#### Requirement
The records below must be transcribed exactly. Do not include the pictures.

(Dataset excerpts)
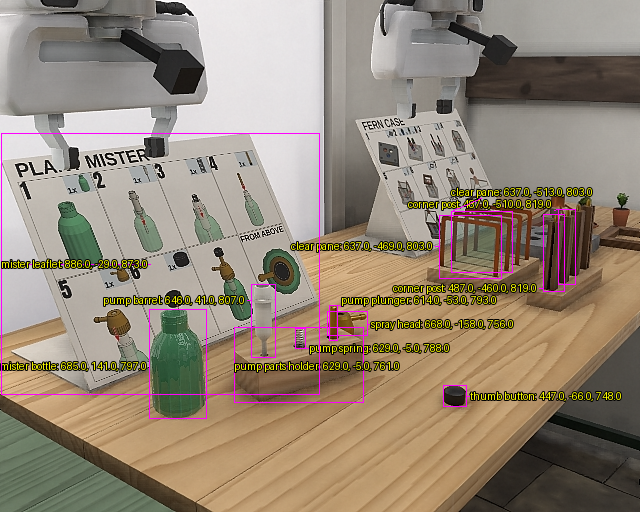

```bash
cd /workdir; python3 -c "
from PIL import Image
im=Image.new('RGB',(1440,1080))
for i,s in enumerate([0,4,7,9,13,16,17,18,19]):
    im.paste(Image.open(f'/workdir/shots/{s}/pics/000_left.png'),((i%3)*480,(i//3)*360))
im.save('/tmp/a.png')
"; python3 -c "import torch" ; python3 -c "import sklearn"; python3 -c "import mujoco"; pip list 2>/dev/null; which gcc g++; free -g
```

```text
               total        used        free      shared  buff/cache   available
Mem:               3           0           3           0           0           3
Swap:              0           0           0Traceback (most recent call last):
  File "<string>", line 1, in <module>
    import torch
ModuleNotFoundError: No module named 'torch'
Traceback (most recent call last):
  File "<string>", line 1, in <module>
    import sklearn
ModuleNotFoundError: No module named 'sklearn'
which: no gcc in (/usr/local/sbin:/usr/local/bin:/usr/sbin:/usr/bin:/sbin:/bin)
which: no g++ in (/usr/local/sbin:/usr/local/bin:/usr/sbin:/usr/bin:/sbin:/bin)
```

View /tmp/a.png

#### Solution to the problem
```bash
cd /workdir; python3 -c "
from PIL import Image
im=Image.new('RGB',(1440,1080))
for i,s in enumerate([0,4,7,9,13,16,17,18,19]):
    im.paste(Image.open(f'/workdir/shots/{s}/pics/000_left.png'),((i%3)*480,(i//3)*360))
im.save('/tmp/a.png')
"; python3 -c "import torch" ; python3 -c "import sklearn"; python3 -c "import mujoco"; pip list 2>/dev/null; which gcc g++; free -g
```

```text
               total        used        free      shared  buff/cache   available
Mem:               3           0           3           0           0           3
Swap:              0           0           0Traceback (most recent call last):
  File "<string>", line 1, in <module>
    import torch
ModuleNotFoundError: No module named 'torch'
Traceback (most recent call last):
  File "<string>", line 1, in <module>
    import sklearn
ModuleNotFoundError: No module named 'sklearn'
which: no gcc in (/usr/local/sbin:/usr/local/bin:/usr/sbin:/usr/bin:/sbin:/bin)
which: no g++ in (/usr/local/sbin:/usr/local/bin:/usr/sbin:/usr/bin:/sbin:/bin)
```

View /tmp/a.png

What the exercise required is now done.